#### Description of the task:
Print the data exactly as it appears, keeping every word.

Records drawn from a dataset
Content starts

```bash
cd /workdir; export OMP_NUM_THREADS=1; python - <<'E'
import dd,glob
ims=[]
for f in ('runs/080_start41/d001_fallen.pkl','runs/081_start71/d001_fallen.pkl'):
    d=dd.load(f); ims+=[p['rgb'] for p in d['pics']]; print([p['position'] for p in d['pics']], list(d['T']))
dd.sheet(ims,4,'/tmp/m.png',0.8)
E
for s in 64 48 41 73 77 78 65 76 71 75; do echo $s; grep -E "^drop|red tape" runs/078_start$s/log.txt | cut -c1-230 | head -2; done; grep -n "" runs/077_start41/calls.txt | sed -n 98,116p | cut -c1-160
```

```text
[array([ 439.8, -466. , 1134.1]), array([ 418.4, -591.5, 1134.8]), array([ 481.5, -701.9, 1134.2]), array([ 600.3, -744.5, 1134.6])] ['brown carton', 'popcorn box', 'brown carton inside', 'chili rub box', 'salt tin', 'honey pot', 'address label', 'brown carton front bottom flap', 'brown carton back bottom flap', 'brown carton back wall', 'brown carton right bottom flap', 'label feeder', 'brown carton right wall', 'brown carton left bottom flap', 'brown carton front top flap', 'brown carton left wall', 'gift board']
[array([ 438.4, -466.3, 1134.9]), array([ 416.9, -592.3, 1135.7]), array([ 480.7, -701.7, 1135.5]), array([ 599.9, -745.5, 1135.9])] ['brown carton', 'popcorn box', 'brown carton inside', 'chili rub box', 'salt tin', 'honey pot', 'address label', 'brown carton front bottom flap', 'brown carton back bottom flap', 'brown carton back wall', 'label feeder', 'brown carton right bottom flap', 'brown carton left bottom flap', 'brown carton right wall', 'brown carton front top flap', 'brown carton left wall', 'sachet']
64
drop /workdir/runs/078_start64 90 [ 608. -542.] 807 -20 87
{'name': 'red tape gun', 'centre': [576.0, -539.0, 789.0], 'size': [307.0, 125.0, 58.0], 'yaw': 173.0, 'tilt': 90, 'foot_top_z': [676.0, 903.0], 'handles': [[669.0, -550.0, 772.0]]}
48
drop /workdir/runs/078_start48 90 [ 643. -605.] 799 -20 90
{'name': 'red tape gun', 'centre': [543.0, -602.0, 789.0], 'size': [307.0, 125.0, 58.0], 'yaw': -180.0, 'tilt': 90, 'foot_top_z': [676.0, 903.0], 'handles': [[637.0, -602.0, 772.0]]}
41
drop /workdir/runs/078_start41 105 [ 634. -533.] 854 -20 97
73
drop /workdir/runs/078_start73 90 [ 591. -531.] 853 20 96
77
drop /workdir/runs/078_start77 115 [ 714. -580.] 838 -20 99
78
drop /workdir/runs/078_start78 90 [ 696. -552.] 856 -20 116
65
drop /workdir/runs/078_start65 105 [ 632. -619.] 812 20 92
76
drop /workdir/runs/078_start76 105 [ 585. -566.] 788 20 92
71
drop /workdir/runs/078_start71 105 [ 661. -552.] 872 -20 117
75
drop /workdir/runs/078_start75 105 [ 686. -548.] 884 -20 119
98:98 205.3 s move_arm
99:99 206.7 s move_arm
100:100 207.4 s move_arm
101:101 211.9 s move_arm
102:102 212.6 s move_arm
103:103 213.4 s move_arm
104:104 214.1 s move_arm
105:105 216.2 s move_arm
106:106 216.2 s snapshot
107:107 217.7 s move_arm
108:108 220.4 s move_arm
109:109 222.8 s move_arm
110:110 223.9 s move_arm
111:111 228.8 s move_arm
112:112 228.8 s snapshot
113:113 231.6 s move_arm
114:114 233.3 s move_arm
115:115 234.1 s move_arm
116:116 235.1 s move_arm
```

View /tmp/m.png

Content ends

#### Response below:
```bash
cd /workdir; export OMP_NUM_THREADS=1; python - <<'E'
import dd,glob
ims=[]
for f in ('runs/080_start41/d001_fallen.pkl','runs/081_start71/d001_fallen.pkl'):
    d=dd.load(f); ims+=[p['rgb'] for p in d['pics']]; print([p['position'] for p in d['pics']], list(d['T']))
dd.sheet(ims,4,'/tmp/m.png',0.8)
E
for s in 64 48 41 73 77 78 65 76 71 75; do echo $s; grep -E "^drop|red tape" runs/078_start$s/log.txt | cut -c1-230 | head -2; done; grep -n "" runs/077_start41/calls.txt | sed -n 98,116p | cut -c1-160
```

```text
[array([ 439.8, -466. , 1134.1]), array([ 418.4, -591.5, 1134.8]), array([ 481.5, -701.9, 1134.2]), array([ 600.3, -744.5, 1134.6])] ['brown carton', 'popcorn box', 'brown carton inside', 'chili rub box', 'salt tin', 'honey pot', 'address label', 'brown carton front bottom flap', 'brown carton back bottom flap', 'brown carton back wall', 'brown carton right bottom flap', 'label feeder', 'brown carton right wall', 'brown carton left bottom flap', 'brown carton front top flap', 'brown carton left wall', 'gift board']
[array([ 438.4, -466.3, 1134.9]), array([ 416.9, -592.3, 1135.7]), array([ 480.7, -701.7, 1135.5]), array([ 599.9, -745.5, 1135.9])] ['brown carton', 'popcorn box', 'brown carton inside', 'chili rub box', 'salt tin', 'honey pot', 'address label', 'brown carton front bottom flap', 'brown carton back bottom flap', 'brown carton back wall', 'label feeder', 'brown carton right bottom flap', 'brown carton left bottom flap', 'brown carton right wall', 'brown carton front top flap', 'brown carton left wall', 'sachet']
64
drop /workdir/runs/078_start64 90 [ 608. -542.] 807 -20 87
{'name': 'red tape gun', 'centre': [576.0, -539.0, 789.0], 'size': [307.0, 125.0, 58.0], 'yaw': 173.0, 'tilt': 90, 'foot_top_z': [676.0, 903.0], 'handles': [[669.0, -550.0, 772.0]]}
48
drop /workdir/runs/078_start48 90 [ 643. -605.] 799 -20 90
{'name': 'red tape gun', 'centre': [543.0, -602.0, 789.0], 'size': [307.0, 125.0, 58.0], 'yaw': -180.0, 'tilt': 90, 'foot_top_z': [676.0, 903.0], 'handles': [[637.0, -602.0, 772.0]]}
41
drop /workdir/runs/078_start41 105 [ 634. -533.] 854 -20 97
73
drop /workdir/runs/078_start73 90 [ 591. -531.] 853 20 96
77
drop /workdir/runs/078_start77 115 [ 714. -580.] 838 -20 99
78
drop /workdir/runs/078_start78 90 [ 696. -552.] 856 -20 116
65
drop /workdir/runs/078_start65 105 [ 632. -619.] 812 20 92
76
drop /workdir/runs/078_start76 105 [ 585. -566.] 788 20 92
71
drop /workdir/runs/078_start71 105 [ 661. -552.] 872 -20 117
75
drop /workdir/runs/078_start75 105 [ 686. -548.] 884 -20 119
98:98 205.3 s move_arm
99:99 206.7 s move_arm
100:100 207.4 s move_arm
101:101 211.9 s move_arm
102:102 212.6 s move_arm
103:103 213.4 s move_arm
104:104 214.1 s move_arm
105:105 216.2 s move_arm
106:106 216.2 s snapshot
107:107 217.7 s move_arm
108:108 220.4 s move_arm
109:109 222.8 s move_arm
110:110 223.9 s move_arm
111:111 228.8 s move_arm
112:112 228.8 s snapshot
113:113 231.6 s move_arm
114:114 233.3 s move_arm
115:115 234.1 s move_arm
116:116 235.1 s move_arm
```

View /tmp/m.png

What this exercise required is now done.